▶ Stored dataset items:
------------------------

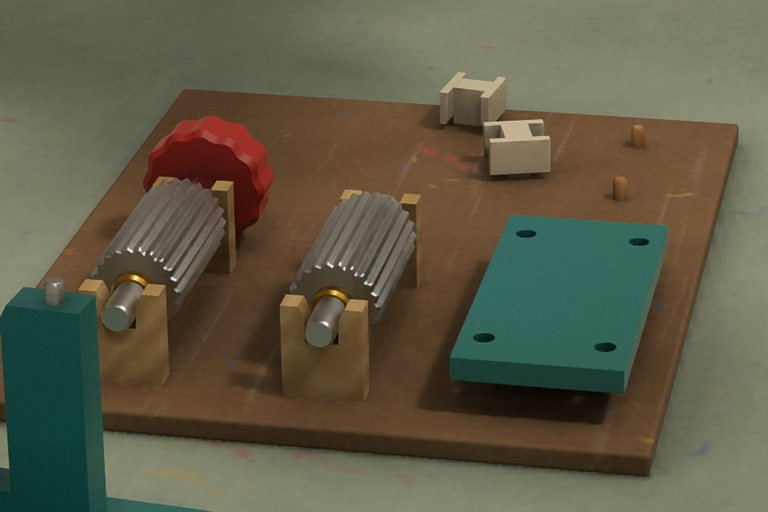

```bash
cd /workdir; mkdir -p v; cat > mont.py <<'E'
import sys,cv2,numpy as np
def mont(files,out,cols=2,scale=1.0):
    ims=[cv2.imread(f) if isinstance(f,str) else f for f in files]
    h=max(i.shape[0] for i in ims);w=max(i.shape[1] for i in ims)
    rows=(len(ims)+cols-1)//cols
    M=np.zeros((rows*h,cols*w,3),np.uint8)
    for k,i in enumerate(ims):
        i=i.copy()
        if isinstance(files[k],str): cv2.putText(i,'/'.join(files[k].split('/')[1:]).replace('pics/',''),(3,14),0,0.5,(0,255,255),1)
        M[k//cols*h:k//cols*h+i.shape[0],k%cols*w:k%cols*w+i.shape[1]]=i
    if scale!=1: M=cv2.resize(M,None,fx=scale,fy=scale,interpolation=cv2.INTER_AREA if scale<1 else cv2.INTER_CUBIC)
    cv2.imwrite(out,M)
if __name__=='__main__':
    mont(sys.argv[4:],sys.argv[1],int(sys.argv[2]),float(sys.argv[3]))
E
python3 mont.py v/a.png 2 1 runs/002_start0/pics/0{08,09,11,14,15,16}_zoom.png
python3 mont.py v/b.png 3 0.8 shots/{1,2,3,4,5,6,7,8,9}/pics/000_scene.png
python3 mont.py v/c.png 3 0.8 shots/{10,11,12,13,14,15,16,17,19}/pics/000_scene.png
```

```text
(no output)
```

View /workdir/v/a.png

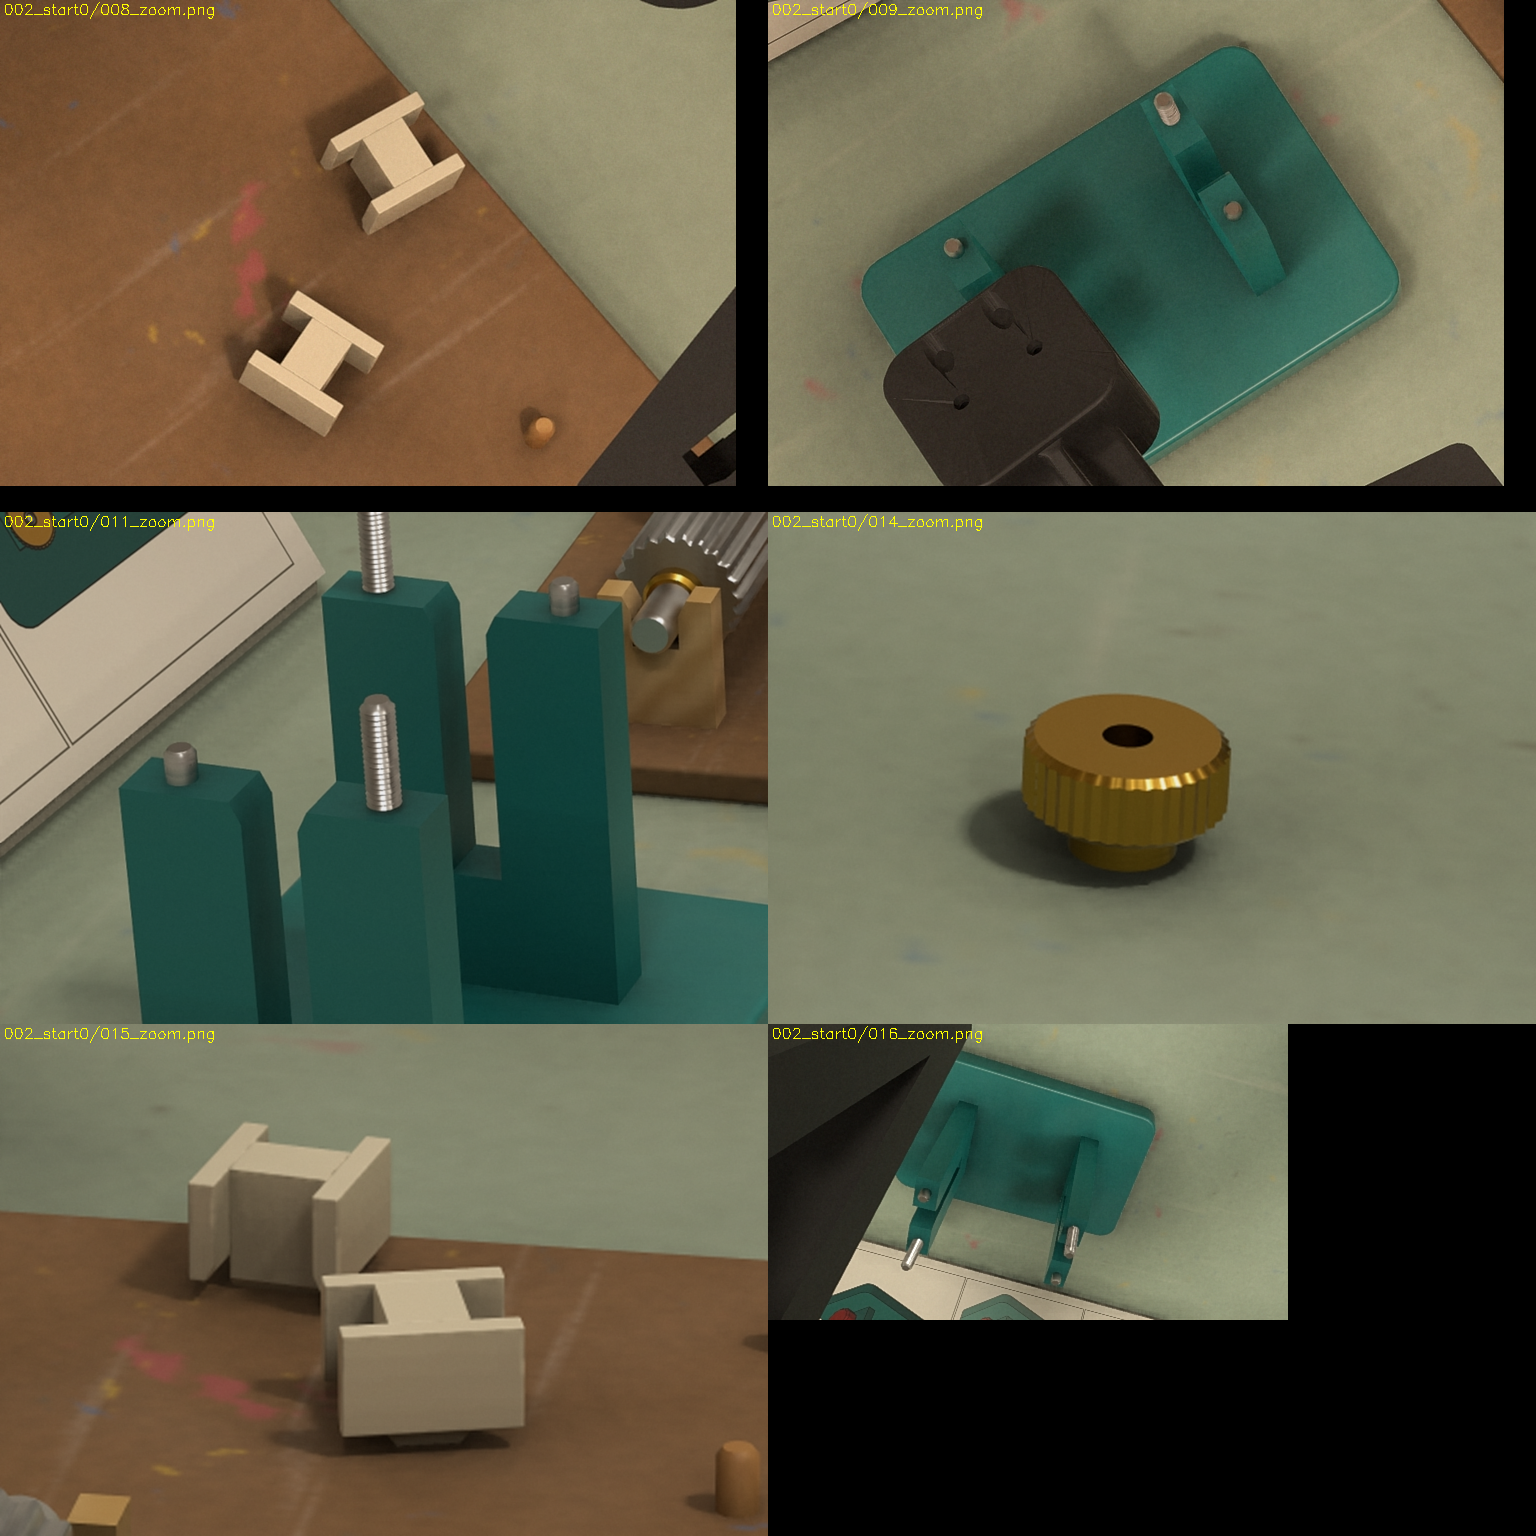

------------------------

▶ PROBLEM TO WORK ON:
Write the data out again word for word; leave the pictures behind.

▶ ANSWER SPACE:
```bash
cd /workdir; mkdir -p v; cat > mont.py <<'E'
import sys,cv2,numpy as np
def mont(files,out,cols=2,scale=1.0):
    ims=[cv2.imread(f) if isinstance(f,str) else f for f in files]
    h=max(i.shape[0] for i in ims);w=max(i.shape[1] for i in ims)
    rows=(len(ims)+cols-1)//cols
    M=np.zeros((rows*h,cols*w,3),np.uint8)
    for k,i in enumerate(ims):
        i=i.copy()
        if isinstance(files[k],str): cv2.putText(i,'/'.join(files[k].split('/')[1:]).replace('pics/',''),(3,14),0,0.5,(0,255,255),1)
        M[k//cols*h:k//cols*h+i.shape[0],k%cols*w:k%cols*w+i.shape[1]]=i
    if scale!=1: M=cv2.resize(M,None,fx=scale,fy=scale,interpolation=cv2.INTER_AREA if scale<1 else cv2.INTER_CUBIC)
    cv2.imwrite(out,M)
if __name__=='__main__':
    mont(sys.argv[4:],sys.argv[1],int(sys.argv[2]),float(sys.argv[3]))
E
python3 mont.py v/a.png 2 1 runs/002_start0/pics/0{08,09,11,14,15,16}_zoom.png
python3 mont.py v/b.png 3 0.8 shots/{1,2,3,4,5,6,7,8,9}/pics/000_scene.png
python3 mont.py v/c.png 3 0.8 shots/{10,11,12,13,14,15,16,17,19}/pics/000_scene.png
```

```text
(no output)
```

View /workdir/v/a.png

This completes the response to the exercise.